NHF is a promising novel oxygen delivery device that allows a high flow of a heated and humidified gas mixture, thereby promoting higher and more stable inspiratory oxygen fraction values and generating a positive airway pressure that can reduce the work of breathing and enhance patient comfort and tolerance [2]. Stable COPD patients could benefit from its application through a reduction of anatomical dead space and an improvement in mucociliary clearance in conducting airways.
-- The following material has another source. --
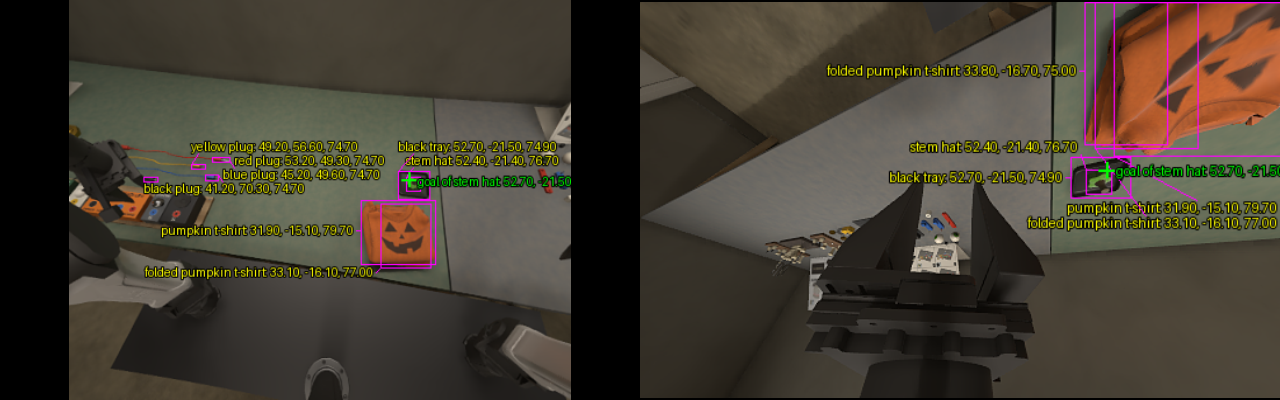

After the positive effects of a pilot study, Dr Jens Bräunlich (Kliniken Aurich-Emden-Norden, Germany) and his team compared NHF with non-invasive ventilation (NIV) in 102 patients with chronic hypercapnic COPD from 14 sites. The primary endpoint was pCO2 changes from baseline blood gas. In addition, lung function, quality of life, and changes in the 6-minute walk test were assessed as secondary endpoints. Patients were allocated to receive NHF or NIV. After 6 weeks, there was a crossover and patients received the other oxygen delivery device.

During treatment with NHF, pCO2 levels decreased by 4.7% compared with 7.1% during treatment with NIV. However, the difference between both devices of 1.4 mmHg was not statistically significant (P=0.12). Both devices improved lung function and quality of life with no differences between the devices, but only NIV led to an increase in the 6-minute walk test.

Dr Bräunlich concluded that NHF may constitute an alternative to NIV in COPD patients with stable chronic hypercapnia, especially in those rejecting NIV or not tolerating a face mask.


    1. Bräunlich J. Nasal high-flow versus non-invasive ventilation in patients with chronic hypercapnic COPD. Abstract 4350, ERS International Virtual Congress 2020, 7-9 Sept.
    2. Ischaki E, et al. Eur Resp Rev 2017;26(145):170028.